My Project of Cloning Pong:

This is a true digital rats' nest. :)

Back when I was 11, I wanted to buy some arcade games off Ebay. My parents told me they didn't want me to do that. I asked them if they would be okay with me buying the TTL logic chips and wiring up Pong myself. They were okay with that. So, over the next few months I saved up to buy all of the logic chips.

When the logic chips arrived, I started to clone Pong using these schematics redrawn by Dan B. I have noticed that some parts in the paddle circuits are wrong, so be sure to verify against the originals.

I finished wiring it up but could not solve all of the issues. These included:

  1. The score was being repeated all over the screen.
  2. Each player had ~16 paddles. (There were around 32 on the screen...)
  3. Paddles would stretch to the bottom of the screen.
  4. The clock circuit would crash when the ball would hit a paddle.
  5. Game would not coin up.

Here are some thoughts as to what caused most of the problems:

For problem 1: I learned there is a big difference between a 744852 and a 7448. One is CMOS, one is TTL, and both do completely different things.

For problem 2: I think I bridged 4H with something...

For problem 3: I think something degraded in the paddle circuits, because it wasn't always this way.

For problem 4: I must have bridged something with the clock signal.

For problem 5: I probably soldered something into the wrong position.

I also made some other mistakes: I used a SPDT switch instead of a DPDT switch for the Max Score / Game setting, and I routinely bridged connections while soldering.

Other things about the project:

I used over 300 feet of wire. (In 30-foot spools!)

We cleaned several Radio Shacks out of those perfboards and spools of wire.

We probably ended up spending over $300 to do it just because of the prices of perfboards and wire at Radio Shack. After I showed them my level of commitment to the project by saving for more than half a year to purchase the required logic chips, and then I realized I didn't have money for perfboards and wire, my parents stepped in and paid for the rest.

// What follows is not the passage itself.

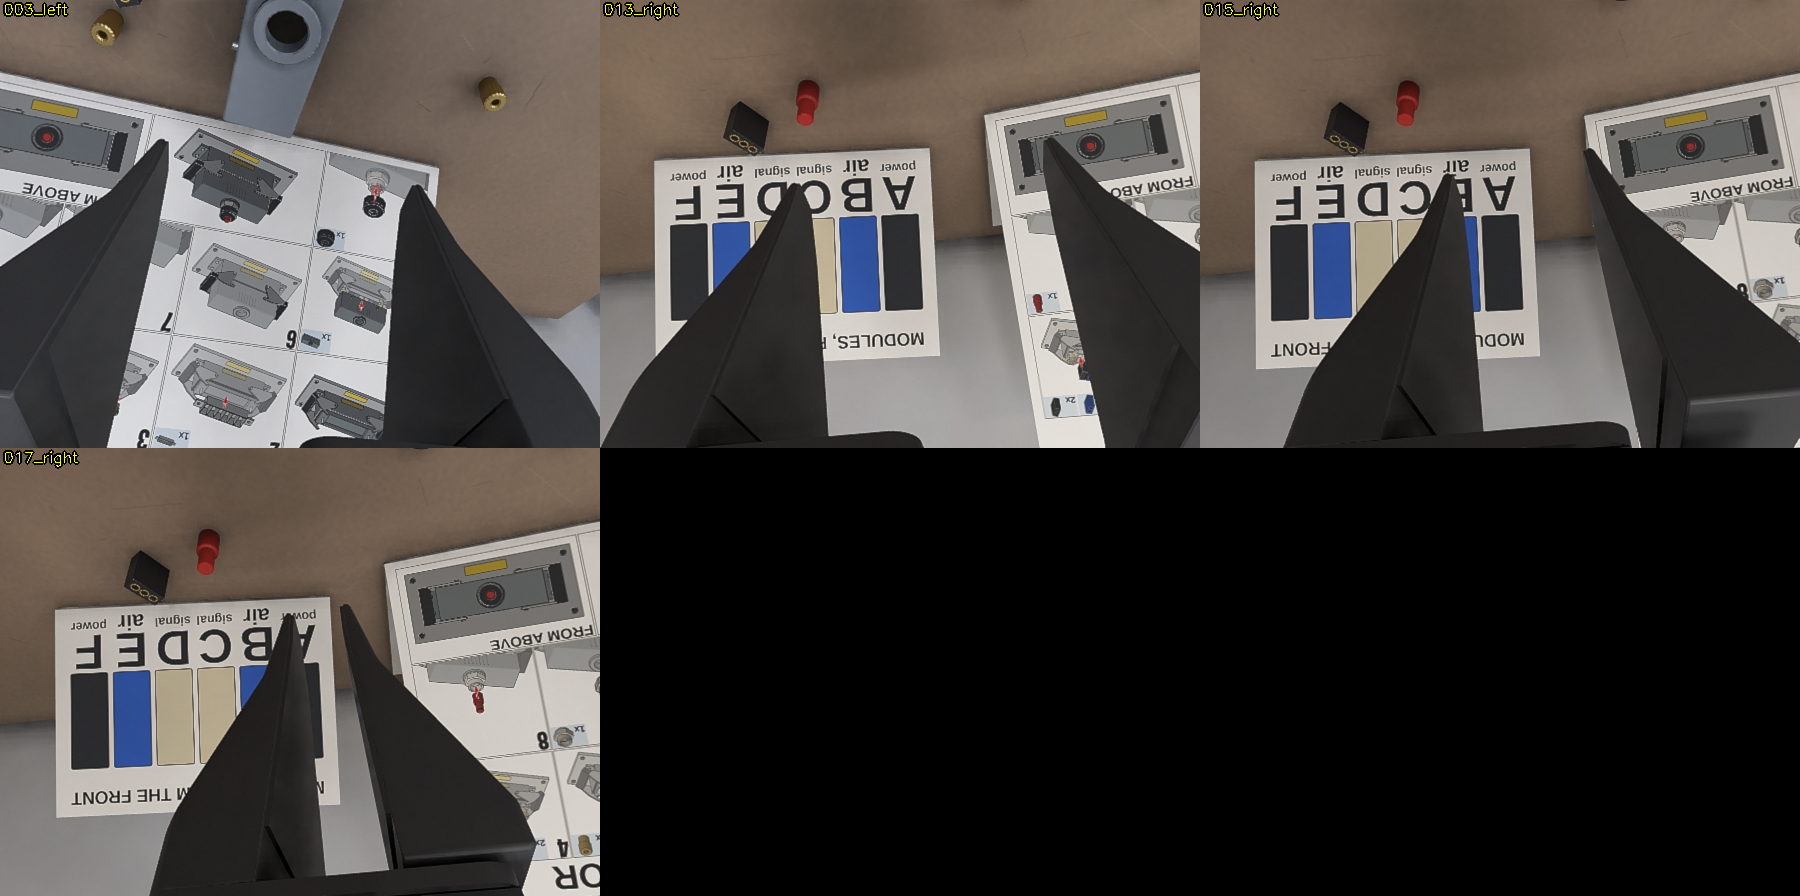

This was before I knew that μf and mfd on a capacitor both meant microfarad. At the time, I searched for capacitors that said mfd and μf since I thought the difference mattered. I think one of the capacitors cost $50 because it said mfd.

I also had recently gotten a label maker so I used it to label major signals.

Some old pictures I found:

This was pretty early into the project. I was only continuing with circuits once I was confident I was getting something that looked good on the 'scope.

I had soldered up several video circuits before actually seeing what it looked like on the monitor. I had the paddles and the net. After seeing this on the screen, I learned that the MHZ of a crystal matters. A 16MHZ crystal in will make things happen too fast, and will prevent the monitor from being able to lock on to the sync signal. A 14.31818 MHZ crystal made the paddles and net appear. Exciting!

Obviously, these pictures were printed awhile back and scanned. I don't know what happened to any other pictures I might have had, but they're probably long gone.

This page was last updated 1/5/2022

Spelling, grammar, and readability corrections.

This page was likely written sometime during summer break in 2019.